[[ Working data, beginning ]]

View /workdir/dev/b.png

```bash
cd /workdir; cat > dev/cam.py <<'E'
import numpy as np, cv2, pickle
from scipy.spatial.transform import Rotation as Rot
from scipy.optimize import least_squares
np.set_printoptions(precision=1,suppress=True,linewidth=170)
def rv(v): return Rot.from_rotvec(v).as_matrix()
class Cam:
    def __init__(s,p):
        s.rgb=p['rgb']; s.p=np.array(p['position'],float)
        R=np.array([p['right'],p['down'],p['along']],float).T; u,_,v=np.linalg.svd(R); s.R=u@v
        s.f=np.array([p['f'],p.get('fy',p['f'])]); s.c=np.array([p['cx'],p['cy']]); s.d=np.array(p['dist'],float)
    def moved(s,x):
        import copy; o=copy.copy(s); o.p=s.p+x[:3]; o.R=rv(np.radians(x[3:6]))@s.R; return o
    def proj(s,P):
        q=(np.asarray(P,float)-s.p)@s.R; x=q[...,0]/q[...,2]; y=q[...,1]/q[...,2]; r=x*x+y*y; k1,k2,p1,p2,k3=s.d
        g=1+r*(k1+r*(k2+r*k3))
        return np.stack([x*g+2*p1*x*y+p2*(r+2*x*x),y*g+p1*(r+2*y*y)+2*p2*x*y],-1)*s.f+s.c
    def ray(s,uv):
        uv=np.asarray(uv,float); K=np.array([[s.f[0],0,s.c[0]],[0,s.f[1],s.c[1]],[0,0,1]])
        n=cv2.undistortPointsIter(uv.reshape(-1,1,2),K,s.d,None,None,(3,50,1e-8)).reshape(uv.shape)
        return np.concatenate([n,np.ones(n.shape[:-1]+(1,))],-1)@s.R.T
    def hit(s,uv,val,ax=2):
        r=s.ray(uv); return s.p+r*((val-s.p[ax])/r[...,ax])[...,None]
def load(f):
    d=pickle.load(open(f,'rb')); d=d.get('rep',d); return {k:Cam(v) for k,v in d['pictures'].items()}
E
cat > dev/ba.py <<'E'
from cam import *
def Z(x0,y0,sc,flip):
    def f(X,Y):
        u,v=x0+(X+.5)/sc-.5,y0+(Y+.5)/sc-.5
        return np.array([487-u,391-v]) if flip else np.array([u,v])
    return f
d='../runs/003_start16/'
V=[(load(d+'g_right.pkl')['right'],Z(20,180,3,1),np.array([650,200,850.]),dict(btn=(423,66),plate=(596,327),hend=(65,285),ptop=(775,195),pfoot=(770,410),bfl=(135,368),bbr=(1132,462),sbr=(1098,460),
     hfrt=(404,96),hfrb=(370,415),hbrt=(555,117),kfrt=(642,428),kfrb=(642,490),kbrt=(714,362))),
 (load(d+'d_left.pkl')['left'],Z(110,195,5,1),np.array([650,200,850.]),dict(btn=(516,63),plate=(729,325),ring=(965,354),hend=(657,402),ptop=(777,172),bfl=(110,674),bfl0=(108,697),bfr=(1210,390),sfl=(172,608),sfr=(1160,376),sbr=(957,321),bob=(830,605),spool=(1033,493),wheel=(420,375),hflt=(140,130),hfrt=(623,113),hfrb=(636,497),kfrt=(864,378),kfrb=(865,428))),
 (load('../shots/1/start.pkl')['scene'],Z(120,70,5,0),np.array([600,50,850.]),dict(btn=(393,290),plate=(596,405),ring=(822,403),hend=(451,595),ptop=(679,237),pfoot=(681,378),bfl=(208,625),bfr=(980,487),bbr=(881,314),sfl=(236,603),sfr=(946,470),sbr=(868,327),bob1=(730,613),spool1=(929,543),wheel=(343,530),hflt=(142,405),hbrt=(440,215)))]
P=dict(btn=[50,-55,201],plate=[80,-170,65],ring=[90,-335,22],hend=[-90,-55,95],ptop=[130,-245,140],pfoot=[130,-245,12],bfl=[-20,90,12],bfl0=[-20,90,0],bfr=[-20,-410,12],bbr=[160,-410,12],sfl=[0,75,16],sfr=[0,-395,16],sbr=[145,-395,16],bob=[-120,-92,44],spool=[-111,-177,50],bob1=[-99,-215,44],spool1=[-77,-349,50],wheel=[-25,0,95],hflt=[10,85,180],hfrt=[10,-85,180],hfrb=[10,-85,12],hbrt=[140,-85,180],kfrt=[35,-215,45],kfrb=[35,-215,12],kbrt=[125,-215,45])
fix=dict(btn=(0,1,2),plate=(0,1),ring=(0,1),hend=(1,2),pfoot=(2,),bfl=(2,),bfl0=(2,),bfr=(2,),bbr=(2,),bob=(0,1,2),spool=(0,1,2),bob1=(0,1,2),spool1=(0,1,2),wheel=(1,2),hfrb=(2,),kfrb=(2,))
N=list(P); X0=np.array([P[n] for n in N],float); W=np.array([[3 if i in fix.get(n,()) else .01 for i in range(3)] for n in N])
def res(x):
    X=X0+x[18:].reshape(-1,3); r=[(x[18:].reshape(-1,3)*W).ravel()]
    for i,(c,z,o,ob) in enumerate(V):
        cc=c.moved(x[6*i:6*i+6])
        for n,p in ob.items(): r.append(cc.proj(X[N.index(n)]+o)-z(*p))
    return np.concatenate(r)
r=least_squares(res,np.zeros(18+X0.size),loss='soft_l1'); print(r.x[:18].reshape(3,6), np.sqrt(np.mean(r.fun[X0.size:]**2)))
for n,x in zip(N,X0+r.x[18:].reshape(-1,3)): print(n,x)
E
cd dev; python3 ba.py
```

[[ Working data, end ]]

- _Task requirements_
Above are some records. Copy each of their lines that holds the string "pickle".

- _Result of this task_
import numpy as np, cv2, pickle
    d=pickle.load(open(f,'rb')); d=d.get('rep',d); return {k:Cam(v) for k,v in d['pictures'].items()}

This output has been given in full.